【連載】教育現場の課題をひもとく 「特別の教科 道徳」への準備④ 評価、運営組織、全体計画など

元全国小学校道徳教育研究会会長 馬場喜久雄

 

1.学校全体で準備をしっかりと

(1)評価について共通理解を

「『道徳の評価』が新しく始まる」という誤解が多く聞かれる。「道徳の時間」は、授業である以上評価があるのは当然であったはずだ。他の教科と同じように、授業中の発言や書かれた物、あるいは表情やうなずき、私語、手いたずらなどで評価してきたはずである。

また数値では表さないというが、これは授業のことであり、道徳教育全般としては「行動の記録」として評価してきている。

では、何が新しいのか。指導要録に評価を書くことである。いま、文部科学省の評価委員会で検討がなされているので、その結果を待つわけだが、学校としては学習指導要領にある「児童の学習状況や道徳性に係る成長の様子を継続的に把握し、指導に生かすよう努める必要がある。ただし、数値などによる評価は行わないものとする」をしっかり読み込み、理解しておくことではないだろうか。

(2)学校の運営組織の点検

いくつもの学校の校務分掌図を見ることがあったが、道徳の分掌は各教科と同列の学校が多く見られた。はたしてそれでよいのであろうか。道徳教育推進教師は、上に立つ仕事である。ならば、教務主任や、生徒指導主任、研究主任と同等の位置になくてはならない。今一度、道徳教育推進教師を中心とした道徳の仕事を考えて、校務分掌を検討する必要があろう。

(3)道徳の全体計画の見直しと別葉の充実

道徳教育を進めるに当たって、その目標を踏まえて全体計画を作成し、校長の方針の下、道徳教育推進教師を中心に全教師が協力して道徳教育を展開することが大切である。

作成に当たっては、児童、学校地域の実態を踏まえ、道徳教育の重点目標を設定する。そして、各教科等における指導内容や時期を明確に示す。また、家庭や地域社会との連携を示すことも大切である。

(4)新たな内容項目の意図と指導内容を押さえる

「いじめ問題への対応の充実や、児童生徒の発達段階をより一層踏まえた体系的なものにする」「中学校までの指導の系統性を考えて、新しい内容項目を設ける」ということから、次の内容項目が新しくなった(平成元年以前と比べると、新しいものは高学年の「よりよく生きる喜び」であり、後は復活といえる)。
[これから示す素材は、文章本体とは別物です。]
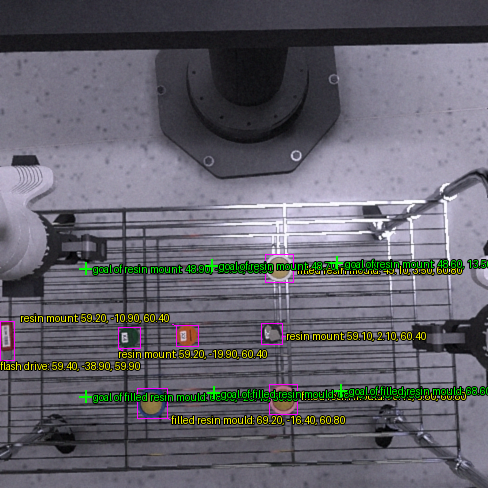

「個性の伸長」が低学年に、「公正公平、社会正義」が低学年と中学年に、「国際理解、国際親善」が低学年に、「相互理解、寛容」が中学年に、「よりよく生きる喜び」が高学年に加わった。また、低学年の「伝統と文化の尊重、国や郷土を愛する態度」が、「郷土」だけだったものに「我が国や」が加わった。そのほか、文言が変わったものもいくつかある。

これらをしっかりと把握して、指導内容等を考えておく。

2.まとめ

新しく変わるところ、変わらなくてはいけないところ、変わってはいけないところなどをしっかりと押さえる。道徳科の授業は、毎週1回必ず行うことが極めて大事といえる。

そのことが、地域の信頼を得て、地域とともに子どもたちの豊かな心を育てていくことにつながる。そのためにも、道徳教育の発信を学校公開などを通して行っていきたい。